Anti-aging adults (40–60+): GH declines approximately 15% per decade after age 30 (the "somatopause"). CJC-1295 is used to address declining muscle mass, increasing adiposity, lower energy, reduced bone density, and slower healing. Because it stimulates the pituitary's own GH rather than replacing it externally, it preserves the feedback regulation that rhGH bypasses.

Athletes and performance users: Lean mass preservation during cutting phases, accelerated recovery from training-induced muscle damage, fat loss (particularly visceral), and connective tissue repair.

Sleep-focused users: The largest natural GH pulse occurs during slow-wave sleep, approximately 60–90 minutes after sleep onset. Pre-bedtime injection amplifies this natural pulse. Many users report improved sleep depth within 1–2 weeks — consistent with the known sleep-promoting effects of GH, though human trial data on this specific outcome is lacking.

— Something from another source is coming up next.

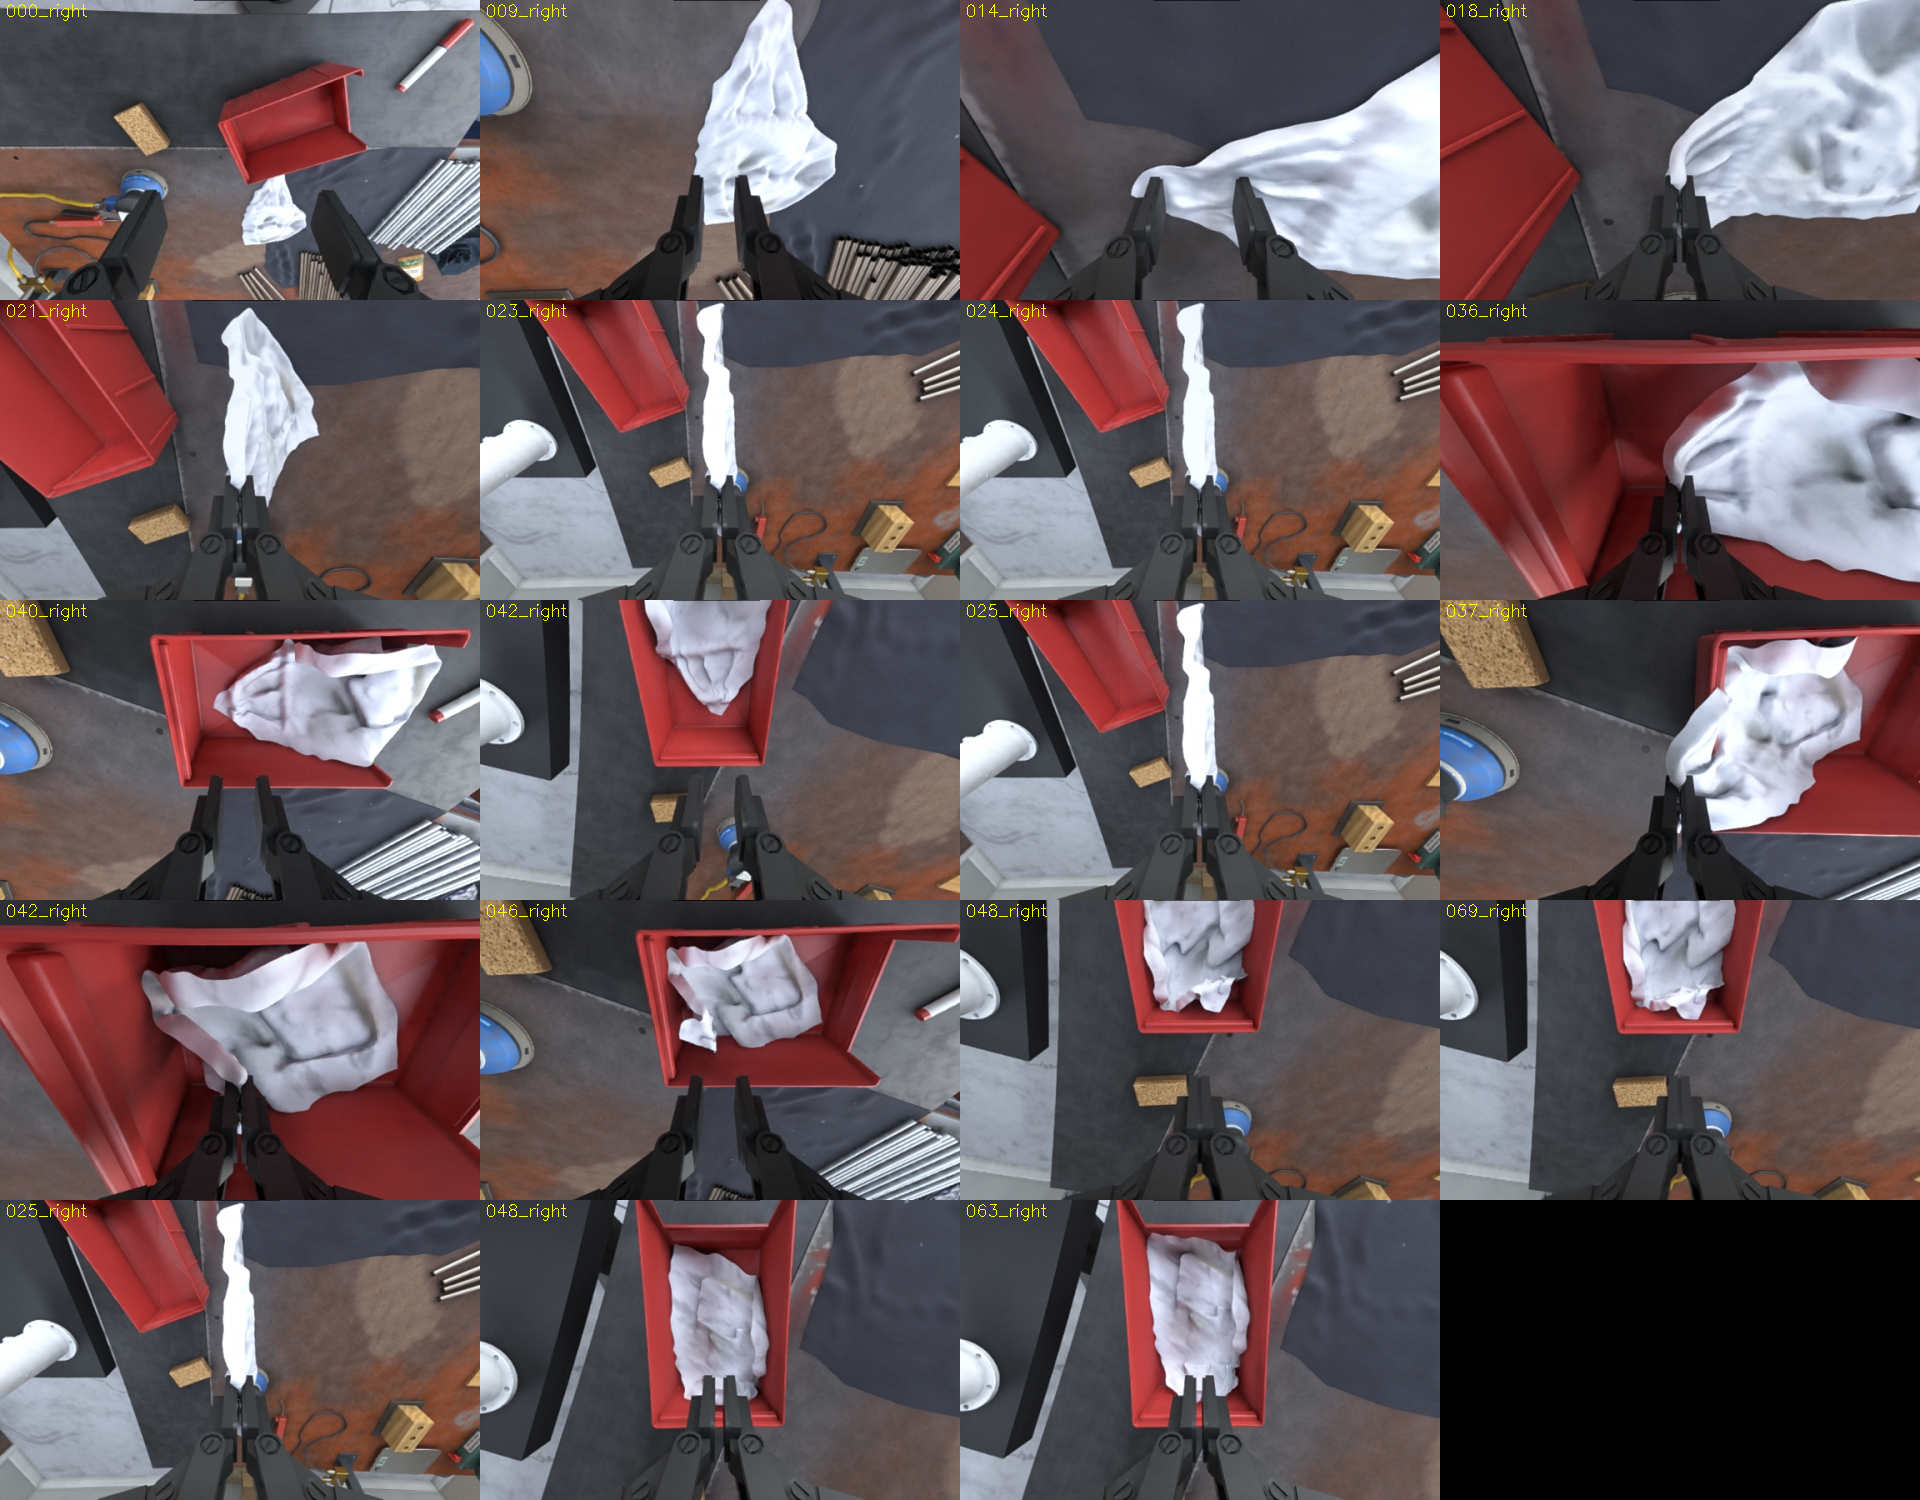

Post-injury recovery: Connective tissue repair, collagen synthesis, and wound healing are GH/IGF-1 dependent. CJC-1295 is used clinically in some settings for patients recovering from injuries or surgeries, or with conditions causing muscle wasting.

Conclusion

CJC-1295 occupies an interesting position in peptide medicine: the pharmacokinetics are well characterized (the 2006 Teichman study is robust), the mechanism is sound, and the biological plausibility of the claimed benefits is strong — but the gap between "plausible from mechanism" and "proven in humans" remains wide. No completed human RCT has measured the body composition or recovery outcomes people are most interested in.

The DAC vs. no-DAC distinction matters enormously in practice. Most clinicians who work with this peptide professionally prefer Mod GRF 1-29 (no DAC) because it preserves pulsatile GH physiology and natural feedback regulation. The CJC-1295 + Ipamorelin combination represents the current clinical standard for GH peptide optimization, offering mechanistic synergy through independent receptor pathways.

The regulatory picture is actively shifting. The expected restoration of compounding access in late 2026 may substantially change how CJC-1295 is prescribed and accessed. Anyone interested in using it should work with a physician who can order baseline IGF-1 testing, monitor for side effects, and navigate the evolving legal landscape.

This article is for educational and informational purposes only. CJC-1295 is not FDA-approved and requires physician oversight in any legitimate clinical context. Consult a qualified healthcare provider before starting any peptide therapy.